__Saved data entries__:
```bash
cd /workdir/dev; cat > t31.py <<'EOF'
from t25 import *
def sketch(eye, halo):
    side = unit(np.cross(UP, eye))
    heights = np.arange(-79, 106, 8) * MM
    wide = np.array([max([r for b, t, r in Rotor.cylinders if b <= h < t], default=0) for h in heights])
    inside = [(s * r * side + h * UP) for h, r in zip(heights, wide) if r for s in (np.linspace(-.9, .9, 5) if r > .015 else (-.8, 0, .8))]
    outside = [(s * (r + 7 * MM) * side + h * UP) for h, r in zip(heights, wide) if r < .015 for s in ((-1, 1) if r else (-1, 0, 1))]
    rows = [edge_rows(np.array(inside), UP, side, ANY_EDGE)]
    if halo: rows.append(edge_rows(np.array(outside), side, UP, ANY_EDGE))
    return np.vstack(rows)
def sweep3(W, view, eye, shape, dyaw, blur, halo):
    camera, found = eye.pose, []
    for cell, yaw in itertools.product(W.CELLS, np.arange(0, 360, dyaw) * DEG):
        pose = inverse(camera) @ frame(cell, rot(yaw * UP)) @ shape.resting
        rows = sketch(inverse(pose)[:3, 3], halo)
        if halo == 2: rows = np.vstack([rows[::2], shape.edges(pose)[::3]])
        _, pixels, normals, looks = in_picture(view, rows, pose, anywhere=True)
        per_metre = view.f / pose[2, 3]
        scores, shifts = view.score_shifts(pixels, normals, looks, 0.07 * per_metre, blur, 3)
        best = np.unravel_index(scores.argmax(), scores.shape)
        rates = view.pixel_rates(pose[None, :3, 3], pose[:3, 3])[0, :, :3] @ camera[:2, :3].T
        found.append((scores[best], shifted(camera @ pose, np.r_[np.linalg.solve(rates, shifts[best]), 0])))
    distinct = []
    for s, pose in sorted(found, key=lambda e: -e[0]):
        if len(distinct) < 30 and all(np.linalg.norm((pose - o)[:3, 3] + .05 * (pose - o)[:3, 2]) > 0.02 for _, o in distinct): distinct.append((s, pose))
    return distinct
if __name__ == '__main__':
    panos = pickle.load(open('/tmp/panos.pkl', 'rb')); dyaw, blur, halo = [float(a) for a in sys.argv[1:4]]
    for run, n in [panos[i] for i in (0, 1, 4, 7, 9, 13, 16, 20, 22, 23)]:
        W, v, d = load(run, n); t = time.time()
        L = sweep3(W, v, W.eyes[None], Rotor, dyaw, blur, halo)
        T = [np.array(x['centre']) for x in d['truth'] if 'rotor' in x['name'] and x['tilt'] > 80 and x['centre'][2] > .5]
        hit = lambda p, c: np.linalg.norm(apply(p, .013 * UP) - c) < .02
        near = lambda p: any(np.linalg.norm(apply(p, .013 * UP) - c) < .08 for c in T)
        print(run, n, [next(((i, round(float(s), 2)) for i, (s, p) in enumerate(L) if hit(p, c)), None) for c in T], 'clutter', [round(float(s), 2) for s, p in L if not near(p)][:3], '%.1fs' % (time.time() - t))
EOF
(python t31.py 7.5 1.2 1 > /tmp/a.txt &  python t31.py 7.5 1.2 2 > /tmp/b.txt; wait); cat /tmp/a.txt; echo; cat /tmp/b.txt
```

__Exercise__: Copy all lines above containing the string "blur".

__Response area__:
def sweep3(W, view, eye, shape, dyaw, blur, halo):
        scores, shifts = view.score_shifts(pixels, normals, looks, 0.07 * per_metre, blur, 3)
    panos = pickle.load(open('/tmp/panos.pkl', 'rb')); dyaw, blur, halo = [float(a) for a in sys.argv[1:4]]
        L = sweep3(W, v, W.eyes[None], Rotor, dyaw, blur, halo)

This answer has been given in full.